Why Unique Letters Are Not Just Symbols — but Cultural Markers

Language learners are often told that translation problems arise mostly from vocabulary. Words like samovar, Bundestag, or hygge are commonly used to illustrate what translation theory calls realia — cultural elements that exist in one linguistic environment but do not have an exact equivalent in another.

But there is a layer of language that traditional translation theory rarely addresses.

Not words.
Not grammar.
But letters themselves.

Across languages, many alphabets contain characters that exist only within that particular linguistic system. When these characters move into another language, they cannot always be reproduced directly. Instead, they must be approximated, simplified, or replaced.

At that moment, letters behave exactly like realia.

They become orthographic realia — cultural elements embedded in the writing system of a language.

This article proposes extending the traditional concept of realia to include these elements of writing.


Traditional Realia: A Quick Reminder

In classical translation theory, realia refer to culturally specific elements such as:

  • historical institutions
  • food and clothing
  • social concepts
  • cultural objects

Examples include:

  • samovar
  • kimono
  • Bundestag
  • matryoshka

These items are difficult to translate because they belong to a particular cultural environment.

But the same mechanism appears at another level of language: the alphabet itself.


When Letters Stop Being Universal

At first glance, alphabets seem stable and universal. Many languages use Latin or Cyrillic scripts, and it may appear that their letters correspond to one another.

In reality, each language modifies its writing system to reflect its own phonetics and history. These modifications create letters that exist only within one linguistic system.

Consider several examples.

Ukrainian

The Ukrainian alphabet contains letters that do not exist in Russian or many other Cyrillic-based systems:

  • ї
  • ґ
  • і

When Ukrainian names or words are transferred into other languages, these letters cannot always be reproduced exactly.

For instance:

  • ЇжакYizhak
  • ҐанокHanok or Ganok

The original character disappears and is replaced by an approximation.


Polish

Polish is famous for its complex diacritics and distinctive letters:

  • ł
  • ą
  • ę
  • ż
  • ź

The name Łukasz becomes Lukasz or Lukash in international contexts.
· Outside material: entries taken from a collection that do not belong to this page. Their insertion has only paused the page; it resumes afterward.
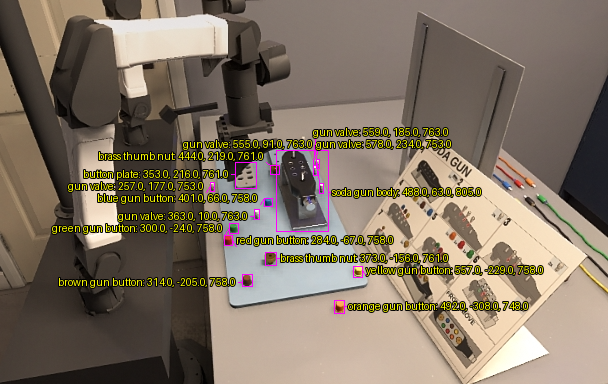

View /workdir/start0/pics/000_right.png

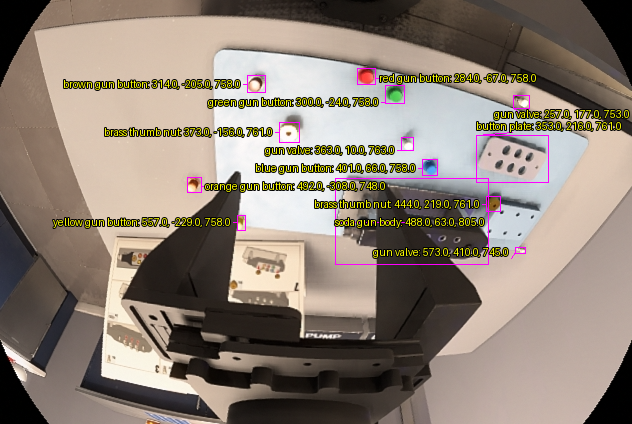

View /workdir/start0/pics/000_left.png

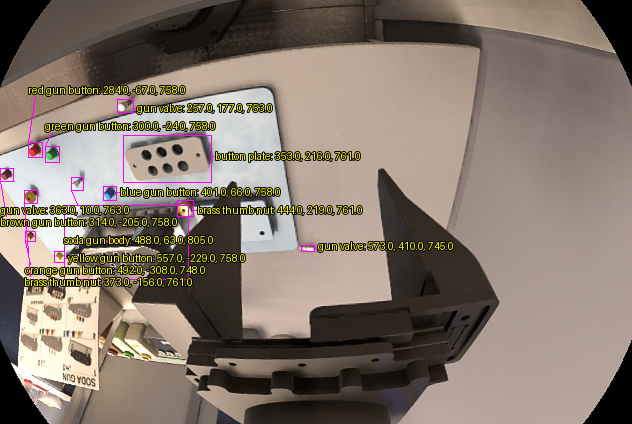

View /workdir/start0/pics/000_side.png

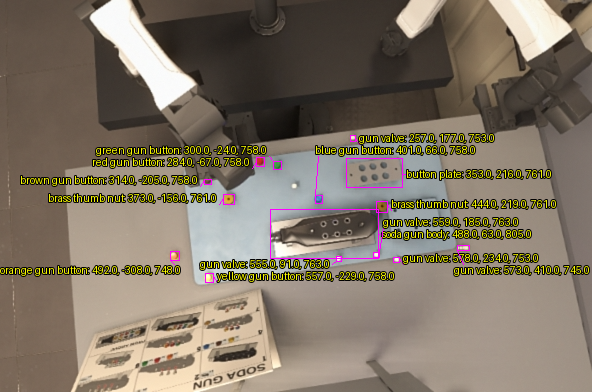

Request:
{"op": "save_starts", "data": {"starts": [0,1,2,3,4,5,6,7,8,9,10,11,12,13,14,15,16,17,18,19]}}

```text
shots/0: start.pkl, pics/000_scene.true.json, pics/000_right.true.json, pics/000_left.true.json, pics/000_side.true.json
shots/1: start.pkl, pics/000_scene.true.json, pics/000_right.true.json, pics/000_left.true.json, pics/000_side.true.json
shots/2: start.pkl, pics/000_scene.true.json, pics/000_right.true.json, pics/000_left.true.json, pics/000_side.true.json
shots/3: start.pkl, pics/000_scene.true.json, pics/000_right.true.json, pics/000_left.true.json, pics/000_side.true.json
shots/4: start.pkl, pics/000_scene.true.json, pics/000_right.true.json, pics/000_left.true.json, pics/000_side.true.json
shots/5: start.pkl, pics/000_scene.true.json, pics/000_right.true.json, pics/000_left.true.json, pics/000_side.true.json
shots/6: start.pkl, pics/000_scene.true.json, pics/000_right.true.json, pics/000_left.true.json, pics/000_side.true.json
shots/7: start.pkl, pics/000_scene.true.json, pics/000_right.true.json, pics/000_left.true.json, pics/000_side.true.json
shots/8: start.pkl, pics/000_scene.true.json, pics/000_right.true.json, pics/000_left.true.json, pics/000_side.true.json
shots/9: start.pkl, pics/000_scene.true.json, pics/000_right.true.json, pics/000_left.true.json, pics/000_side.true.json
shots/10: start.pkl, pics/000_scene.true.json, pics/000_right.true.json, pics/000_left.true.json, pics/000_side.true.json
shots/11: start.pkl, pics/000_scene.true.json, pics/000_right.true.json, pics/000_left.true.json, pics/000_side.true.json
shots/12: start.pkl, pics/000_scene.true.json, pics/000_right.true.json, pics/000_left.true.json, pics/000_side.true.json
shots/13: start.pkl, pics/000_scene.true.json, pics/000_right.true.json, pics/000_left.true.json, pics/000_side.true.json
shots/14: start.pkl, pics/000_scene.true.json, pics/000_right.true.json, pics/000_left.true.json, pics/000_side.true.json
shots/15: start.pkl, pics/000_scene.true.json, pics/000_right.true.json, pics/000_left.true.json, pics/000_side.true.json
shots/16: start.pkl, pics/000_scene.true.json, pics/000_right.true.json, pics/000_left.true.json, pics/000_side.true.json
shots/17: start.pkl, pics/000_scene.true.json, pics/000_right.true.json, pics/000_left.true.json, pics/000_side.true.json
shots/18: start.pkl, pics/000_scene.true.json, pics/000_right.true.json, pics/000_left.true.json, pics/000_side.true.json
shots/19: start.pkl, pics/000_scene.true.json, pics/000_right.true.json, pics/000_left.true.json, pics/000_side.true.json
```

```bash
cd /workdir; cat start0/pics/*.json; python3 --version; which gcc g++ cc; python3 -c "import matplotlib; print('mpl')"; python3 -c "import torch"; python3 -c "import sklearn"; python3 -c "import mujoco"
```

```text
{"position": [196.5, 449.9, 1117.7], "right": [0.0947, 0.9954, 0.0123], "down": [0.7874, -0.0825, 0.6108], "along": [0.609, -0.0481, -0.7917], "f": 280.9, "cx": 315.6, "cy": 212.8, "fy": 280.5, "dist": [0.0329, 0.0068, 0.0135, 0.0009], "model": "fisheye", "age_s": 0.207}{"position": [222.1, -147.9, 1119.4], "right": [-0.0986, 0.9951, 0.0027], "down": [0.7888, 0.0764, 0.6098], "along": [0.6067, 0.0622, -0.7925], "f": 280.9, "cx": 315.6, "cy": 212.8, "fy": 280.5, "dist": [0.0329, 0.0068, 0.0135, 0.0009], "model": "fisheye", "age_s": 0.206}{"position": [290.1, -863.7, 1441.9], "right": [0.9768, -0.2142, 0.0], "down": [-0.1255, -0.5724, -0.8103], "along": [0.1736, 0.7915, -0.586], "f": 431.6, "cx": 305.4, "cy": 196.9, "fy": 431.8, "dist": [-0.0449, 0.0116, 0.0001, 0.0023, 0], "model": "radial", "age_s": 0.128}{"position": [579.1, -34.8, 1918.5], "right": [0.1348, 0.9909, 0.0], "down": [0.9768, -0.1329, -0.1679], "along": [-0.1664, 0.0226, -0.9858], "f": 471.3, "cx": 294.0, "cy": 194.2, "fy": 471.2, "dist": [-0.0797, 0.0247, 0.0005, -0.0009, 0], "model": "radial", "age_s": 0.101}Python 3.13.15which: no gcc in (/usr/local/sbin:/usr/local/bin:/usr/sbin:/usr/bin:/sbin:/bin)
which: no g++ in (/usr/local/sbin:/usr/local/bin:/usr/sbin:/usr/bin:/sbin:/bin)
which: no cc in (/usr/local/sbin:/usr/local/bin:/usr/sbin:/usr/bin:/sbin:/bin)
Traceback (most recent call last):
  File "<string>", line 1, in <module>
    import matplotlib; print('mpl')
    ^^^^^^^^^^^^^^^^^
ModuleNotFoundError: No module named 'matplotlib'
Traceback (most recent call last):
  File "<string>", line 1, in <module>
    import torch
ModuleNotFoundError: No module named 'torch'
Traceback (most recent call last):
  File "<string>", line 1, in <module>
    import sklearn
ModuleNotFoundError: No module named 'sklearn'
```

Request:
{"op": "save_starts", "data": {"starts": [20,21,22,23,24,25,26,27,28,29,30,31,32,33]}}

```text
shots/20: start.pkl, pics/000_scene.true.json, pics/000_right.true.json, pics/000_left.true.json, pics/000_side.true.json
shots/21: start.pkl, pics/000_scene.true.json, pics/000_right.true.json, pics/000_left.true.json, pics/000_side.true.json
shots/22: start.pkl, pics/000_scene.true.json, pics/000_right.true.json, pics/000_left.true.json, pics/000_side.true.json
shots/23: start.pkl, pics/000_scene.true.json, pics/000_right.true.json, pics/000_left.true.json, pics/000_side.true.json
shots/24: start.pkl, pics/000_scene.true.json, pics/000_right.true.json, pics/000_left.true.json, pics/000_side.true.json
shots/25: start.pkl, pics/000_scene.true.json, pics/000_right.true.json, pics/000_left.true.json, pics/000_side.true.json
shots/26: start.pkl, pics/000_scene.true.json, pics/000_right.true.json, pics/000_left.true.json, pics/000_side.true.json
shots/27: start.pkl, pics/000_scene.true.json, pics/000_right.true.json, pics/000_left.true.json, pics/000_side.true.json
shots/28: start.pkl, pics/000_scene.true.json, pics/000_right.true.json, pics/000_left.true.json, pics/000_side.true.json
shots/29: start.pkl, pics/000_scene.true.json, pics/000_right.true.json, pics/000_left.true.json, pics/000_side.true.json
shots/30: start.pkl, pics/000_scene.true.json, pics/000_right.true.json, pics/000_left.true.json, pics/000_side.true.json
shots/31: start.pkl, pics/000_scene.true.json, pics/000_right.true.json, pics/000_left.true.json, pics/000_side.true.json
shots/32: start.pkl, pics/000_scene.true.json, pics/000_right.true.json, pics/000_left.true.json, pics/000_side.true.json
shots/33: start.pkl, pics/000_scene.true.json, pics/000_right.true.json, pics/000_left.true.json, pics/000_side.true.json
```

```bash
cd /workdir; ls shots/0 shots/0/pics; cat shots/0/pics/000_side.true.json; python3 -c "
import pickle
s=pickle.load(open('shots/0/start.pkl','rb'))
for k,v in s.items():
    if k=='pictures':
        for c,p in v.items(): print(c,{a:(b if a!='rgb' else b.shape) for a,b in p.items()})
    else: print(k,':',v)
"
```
The letter ł represents a sound similar to English w, yet in many transliteration systems it is simply reduced to l.

A unique letter is replaced by an approximation.


German

German introduces its own orthographic features:

  • ä, ö, ü
  • ß

The famous ß (Eszett) has no direct equivalent in most languages.

When German names move into international contexts, we often see transformations such as:

  • StraßeStrasse
  • MüllerMueller

Again, a culturally specific letter must be adapted.


Belarusian

Belarusian contains a particularly distinctive letter:

  • ў

Known as u neskladovaje, it has no exact equivalent in most alphabets.

Transliteration replaces it with u or ŭ, depending on the system.


Turkish

Turkish demonstrates another striking example.

The language distinguishes between:

  • i
  • ı
  • İ

These are three separate letters, not variations.

When Turkish words are written in English or other languages, this distinction is often lost.


Icelandic

Icelandic preserves ancient letters rarely found elsewhere:

  • ð
  • þ

When these letters appear in international contexts, they are often replaced with d, th, or dh.


When an Alphabet Becomes a Cultural System

These examples reveal an important principle.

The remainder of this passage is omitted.